Sometimes this works; Rutherford effectively points to the questions
and points of view that are systematically excluded from certain
campaigns such as those against drugs. Yet there is little sense
that ads, like other texts, might have multiple and unstable meanings,
or might be organized through more than one set of discourses.
Nor does he spend much time on advertising campaigns, such as
the recent one by a Canadian bank ("Can a bank change?"),
which are in part a response to sharp popular critique, in this
case of the banking sector. Sometimes, as in his discussion of
safe sex promotion, the analysis could have been much deeper and
more searching. Citing a journalistic account that claims that
"half of the nations 20-year-old gay men will contract
HIV during their lifetime," Rutherford
concludes that, "The extraordinary efforts to banish unsafe
sex from the gay community in the United States ultimately failed."

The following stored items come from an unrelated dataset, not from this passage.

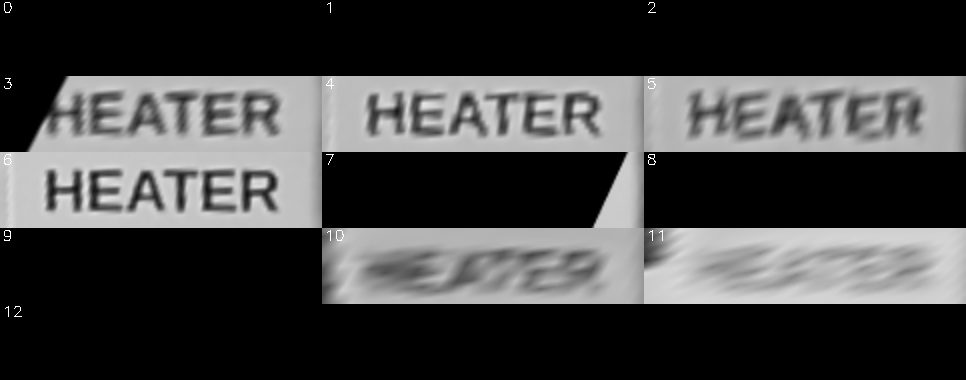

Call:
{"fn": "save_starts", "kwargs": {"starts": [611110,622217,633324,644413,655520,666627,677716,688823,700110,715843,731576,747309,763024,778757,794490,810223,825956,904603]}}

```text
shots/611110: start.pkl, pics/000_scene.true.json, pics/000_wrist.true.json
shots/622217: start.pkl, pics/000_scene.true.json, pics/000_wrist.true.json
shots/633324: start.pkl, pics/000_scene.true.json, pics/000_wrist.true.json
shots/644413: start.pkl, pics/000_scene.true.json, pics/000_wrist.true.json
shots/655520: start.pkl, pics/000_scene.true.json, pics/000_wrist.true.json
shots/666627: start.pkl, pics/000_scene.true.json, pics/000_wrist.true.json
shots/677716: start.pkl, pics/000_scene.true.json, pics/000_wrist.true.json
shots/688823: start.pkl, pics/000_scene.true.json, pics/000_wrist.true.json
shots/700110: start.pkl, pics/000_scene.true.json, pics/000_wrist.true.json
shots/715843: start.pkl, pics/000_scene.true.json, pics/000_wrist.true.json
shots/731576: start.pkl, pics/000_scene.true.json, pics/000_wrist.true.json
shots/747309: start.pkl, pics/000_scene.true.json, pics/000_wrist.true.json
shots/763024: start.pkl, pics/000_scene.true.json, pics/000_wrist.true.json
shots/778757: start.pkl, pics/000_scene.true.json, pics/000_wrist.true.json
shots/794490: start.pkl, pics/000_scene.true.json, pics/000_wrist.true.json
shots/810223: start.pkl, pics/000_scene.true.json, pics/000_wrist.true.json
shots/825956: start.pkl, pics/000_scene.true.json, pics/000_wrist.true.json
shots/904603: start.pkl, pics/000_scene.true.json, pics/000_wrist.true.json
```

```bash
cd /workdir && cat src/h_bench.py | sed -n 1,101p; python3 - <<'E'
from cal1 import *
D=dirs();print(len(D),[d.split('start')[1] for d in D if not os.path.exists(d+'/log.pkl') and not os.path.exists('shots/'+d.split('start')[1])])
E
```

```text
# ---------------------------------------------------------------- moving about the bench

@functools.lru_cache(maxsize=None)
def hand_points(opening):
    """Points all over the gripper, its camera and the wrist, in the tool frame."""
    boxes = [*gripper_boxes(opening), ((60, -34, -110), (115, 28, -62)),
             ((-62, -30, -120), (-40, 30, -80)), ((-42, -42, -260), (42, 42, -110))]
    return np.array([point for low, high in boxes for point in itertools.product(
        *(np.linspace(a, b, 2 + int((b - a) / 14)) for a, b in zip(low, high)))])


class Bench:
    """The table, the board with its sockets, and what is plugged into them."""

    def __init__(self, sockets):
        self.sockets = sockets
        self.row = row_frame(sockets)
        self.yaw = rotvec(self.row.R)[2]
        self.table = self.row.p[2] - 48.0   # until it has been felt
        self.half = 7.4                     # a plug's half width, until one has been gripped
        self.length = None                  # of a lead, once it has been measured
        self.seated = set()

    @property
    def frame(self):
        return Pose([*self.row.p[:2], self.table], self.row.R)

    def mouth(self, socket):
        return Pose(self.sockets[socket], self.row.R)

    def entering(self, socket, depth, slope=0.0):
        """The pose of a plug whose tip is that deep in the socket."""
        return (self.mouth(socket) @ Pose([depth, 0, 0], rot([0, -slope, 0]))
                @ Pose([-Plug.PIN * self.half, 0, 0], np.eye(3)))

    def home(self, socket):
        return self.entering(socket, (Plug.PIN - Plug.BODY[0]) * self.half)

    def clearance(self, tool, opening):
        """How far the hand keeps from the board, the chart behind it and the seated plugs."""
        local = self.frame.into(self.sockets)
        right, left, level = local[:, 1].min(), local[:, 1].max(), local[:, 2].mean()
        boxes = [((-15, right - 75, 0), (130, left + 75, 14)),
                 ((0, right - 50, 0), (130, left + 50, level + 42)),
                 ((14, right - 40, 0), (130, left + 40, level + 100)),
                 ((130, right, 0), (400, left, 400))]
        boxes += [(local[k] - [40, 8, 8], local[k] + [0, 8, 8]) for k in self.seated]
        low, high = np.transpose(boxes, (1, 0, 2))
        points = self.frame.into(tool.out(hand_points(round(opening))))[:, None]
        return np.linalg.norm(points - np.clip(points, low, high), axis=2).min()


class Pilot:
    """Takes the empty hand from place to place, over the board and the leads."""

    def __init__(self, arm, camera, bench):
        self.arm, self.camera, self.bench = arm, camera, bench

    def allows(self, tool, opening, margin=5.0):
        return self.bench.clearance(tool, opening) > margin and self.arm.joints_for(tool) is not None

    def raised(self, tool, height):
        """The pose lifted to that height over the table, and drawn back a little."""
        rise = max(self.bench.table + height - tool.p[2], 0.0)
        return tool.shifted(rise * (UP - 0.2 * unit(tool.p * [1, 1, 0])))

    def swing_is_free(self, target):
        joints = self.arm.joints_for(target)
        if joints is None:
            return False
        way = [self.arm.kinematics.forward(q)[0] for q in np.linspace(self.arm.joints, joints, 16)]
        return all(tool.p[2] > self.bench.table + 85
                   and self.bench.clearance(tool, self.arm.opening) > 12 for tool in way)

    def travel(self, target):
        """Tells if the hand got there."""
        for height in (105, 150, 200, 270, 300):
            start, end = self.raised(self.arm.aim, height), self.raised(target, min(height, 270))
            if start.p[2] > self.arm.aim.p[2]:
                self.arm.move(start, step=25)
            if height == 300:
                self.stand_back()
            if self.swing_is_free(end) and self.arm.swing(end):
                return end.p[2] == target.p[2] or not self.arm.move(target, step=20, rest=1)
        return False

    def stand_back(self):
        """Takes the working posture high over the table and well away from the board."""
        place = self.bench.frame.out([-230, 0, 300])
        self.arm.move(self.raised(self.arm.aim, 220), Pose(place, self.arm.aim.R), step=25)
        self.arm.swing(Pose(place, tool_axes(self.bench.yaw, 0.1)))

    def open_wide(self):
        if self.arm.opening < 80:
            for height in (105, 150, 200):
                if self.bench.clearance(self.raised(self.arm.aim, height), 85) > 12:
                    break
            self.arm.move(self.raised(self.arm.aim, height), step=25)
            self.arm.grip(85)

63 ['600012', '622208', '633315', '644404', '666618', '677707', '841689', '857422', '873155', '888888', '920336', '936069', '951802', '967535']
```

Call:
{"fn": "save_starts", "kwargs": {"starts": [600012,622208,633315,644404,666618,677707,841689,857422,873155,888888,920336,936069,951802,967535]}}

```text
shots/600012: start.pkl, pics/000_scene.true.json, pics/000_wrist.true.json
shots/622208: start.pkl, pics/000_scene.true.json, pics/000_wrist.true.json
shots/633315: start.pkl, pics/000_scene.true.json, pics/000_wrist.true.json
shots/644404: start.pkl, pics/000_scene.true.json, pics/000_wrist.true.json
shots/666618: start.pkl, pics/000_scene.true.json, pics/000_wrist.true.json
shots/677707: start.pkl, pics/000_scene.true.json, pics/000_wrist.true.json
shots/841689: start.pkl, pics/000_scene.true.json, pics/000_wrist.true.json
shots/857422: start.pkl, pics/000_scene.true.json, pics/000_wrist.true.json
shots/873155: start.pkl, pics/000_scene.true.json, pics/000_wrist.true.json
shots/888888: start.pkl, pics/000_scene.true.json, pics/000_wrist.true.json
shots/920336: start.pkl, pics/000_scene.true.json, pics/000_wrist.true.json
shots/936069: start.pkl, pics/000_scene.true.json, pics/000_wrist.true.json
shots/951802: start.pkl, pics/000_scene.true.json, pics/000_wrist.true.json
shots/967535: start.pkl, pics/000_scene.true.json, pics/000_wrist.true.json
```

(113) Aside from the fact that both the statistic and the argument
are debatable, this analysis completely ignores the phenomenal
efforts by gay men and their allies to challenge the terms of
conventional public health discourse, to create explicit and erotic
safe sex materials, and to demand a say in setting AIDS
research and treatment agendas. In short, government anti-AIDS
campaigns (with all their serious problems) must be situated in
a broader context of deep contestation around how AIDS
is talked about in the public sphere. Despite the many thought-provoking
arguments throughout the book, Endless Propaganda at times
comes perilously close to a remaking of 1950s-style media manipulation
and conformity theory with Foucault, rather than the psychoanalytic
approaches popular in that decade, forming the chief theoretical
influence.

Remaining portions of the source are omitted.